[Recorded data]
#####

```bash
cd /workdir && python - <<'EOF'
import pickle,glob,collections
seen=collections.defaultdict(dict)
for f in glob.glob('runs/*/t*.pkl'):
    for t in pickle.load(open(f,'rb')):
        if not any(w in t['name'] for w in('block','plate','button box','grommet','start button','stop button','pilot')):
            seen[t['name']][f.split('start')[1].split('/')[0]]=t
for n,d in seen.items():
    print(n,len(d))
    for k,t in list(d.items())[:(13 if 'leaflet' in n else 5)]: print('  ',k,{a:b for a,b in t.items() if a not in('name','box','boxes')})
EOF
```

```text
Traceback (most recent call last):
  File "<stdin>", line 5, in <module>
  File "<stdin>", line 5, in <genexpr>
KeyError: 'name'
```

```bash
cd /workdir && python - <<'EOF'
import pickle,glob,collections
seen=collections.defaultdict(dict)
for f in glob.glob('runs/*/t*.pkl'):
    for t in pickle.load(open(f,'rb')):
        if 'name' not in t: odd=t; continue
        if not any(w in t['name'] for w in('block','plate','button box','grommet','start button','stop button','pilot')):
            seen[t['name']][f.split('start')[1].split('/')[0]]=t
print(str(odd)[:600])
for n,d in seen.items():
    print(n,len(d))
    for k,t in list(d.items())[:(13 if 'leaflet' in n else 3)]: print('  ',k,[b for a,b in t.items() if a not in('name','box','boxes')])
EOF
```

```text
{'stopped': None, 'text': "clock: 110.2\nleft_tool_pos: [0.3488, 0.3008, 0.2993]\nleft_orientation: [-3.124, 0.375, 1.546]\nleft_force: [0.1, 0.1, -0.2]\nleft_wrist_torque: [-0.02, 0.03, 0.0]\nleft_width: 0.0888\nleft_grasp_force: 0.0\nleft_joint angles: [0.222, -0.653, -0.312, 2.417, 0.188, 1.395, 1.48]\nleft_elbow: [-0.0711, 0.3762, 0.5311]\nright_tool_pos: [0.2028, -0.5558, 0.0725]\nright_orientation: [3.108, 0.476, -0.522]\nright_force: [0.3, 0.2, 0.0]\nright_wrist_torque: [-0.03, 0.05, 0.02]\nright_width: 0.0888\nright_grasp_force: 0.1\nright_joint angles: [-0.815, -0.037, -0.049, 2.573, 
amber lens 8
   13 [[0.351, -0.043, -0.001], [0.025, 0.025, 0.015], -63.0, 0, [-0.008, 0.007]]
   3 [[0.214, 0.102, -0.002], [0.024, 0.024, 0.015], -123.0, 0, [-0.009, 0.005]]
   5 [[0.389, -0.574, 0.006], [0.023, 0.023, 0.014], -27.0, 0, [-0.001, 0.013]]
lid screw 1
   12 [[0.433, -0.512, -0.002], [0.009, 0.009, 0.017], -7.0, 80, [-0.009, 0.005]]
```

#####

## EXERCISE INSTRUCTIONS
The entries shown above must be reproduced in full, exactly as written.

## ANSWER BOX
```bash
cd /workdir && python - <<'EOF'
import pickle,glob,collections
seen=collections.defaultdict(dict)
for f in glob.glob('runs/*/t*.pkl'):
    for t in pickle.load(open(f,'rb')):
        if not any(w in t['name'] for w in('block','plate','button box','grommet','start button','stop button','pilot')):
            seen[t['name']][f.split('start')[1].split('/')[0]]=t
for n,d in seen.items():
    print(n,len(d))
    for k,t in list(d.items())[:(13 if 'leaflet' in n else 5)]: print('  ',k,{a:b for a,b in t.items() if a not in('name','box','boxes')})
EOF
```

```text
Traceback (most recent call last):
  File "<stdin>", line 5, in <module>
  File "<stdin>", line 5, in <genexpr>
KeyError: 'name'
```

```bash
cd /workdir && python - <<'EOF'
import pickle,glob,collections
seen=collections.defaultdict(dict)
for f in glob.glob('runs/*/t*.pkl'):
    for t in pickle.load(open(f,'rb')):
        if 'name' not in t: odd=t; continue
        if not any(w in t['name'] for w in('block','plate','button box','grommet','start button','stop button','pilot')):
            seen[t['name']][f.split('start')[1].split('/')[0]]=t
print(str(odd)[:600])
for n,d in seen.items():
    print(n,len(d))
    for k,t in list(d.items())[:(13 if 'leaflet' in n else 3)]: print('  ',k,[b for a,b in t.items() if a not in('name','box','boxes')])
EOF
```

```text
{'stopped': None, 'text': "clock: 110.2\nleft_tool_pos: [0.3488, 0.3008, 0.2993]\nleft_orientation: [-3.124, 0.375, 1.546]\nleft_force: [0.1, 0.1, -0.2]\nleft_wrist_torque: [-0.02, 0.03, 0.0]\nleft_width: 0.0888\nleft_grasp_force: 0.0\nleft_joint angles: [0.222, -0.653, -0.312, 2.417, 0.188, 1.395, 1.48]\nleft_elbow: [-0.0711, 0.3762, 0.5311]\nright_tool_pos: [0.2028, -0.5558, 0.0725]\nright_orientation: [3.108, 0.476, -0.522]\nright_force: [0.3, 0.2, 0.0]\nright_wrist_torque: [-0.03, 0.05, 0.02]\nright_width: 0.0888\nright_grasp_force: 0.1\nright_joint angles: [-0.815, -0.037, -0.049, 2.573, 
amber lens 8
   13 [[0.351, -0.043, -0.001], [0.025, 0.025, 0.015], -63.0, 0, [-0.008, 0.007]]
   3 [[0.214, 0.102, -0.002], [0.024, 0.024, 0.015], -123.0, 0, [-0.009, 0.005]]
   5 [[0.389, -0.574, 0.006], [0.023, 0.023, 0.014], -27.0, 0, [-0.001, 0.013]]
lid screw 1
   12 [[0.433, -0.512, -0.002], [0.009, 0.009, 0.017], -7.0, 80, [-0.009, 0.005]]
```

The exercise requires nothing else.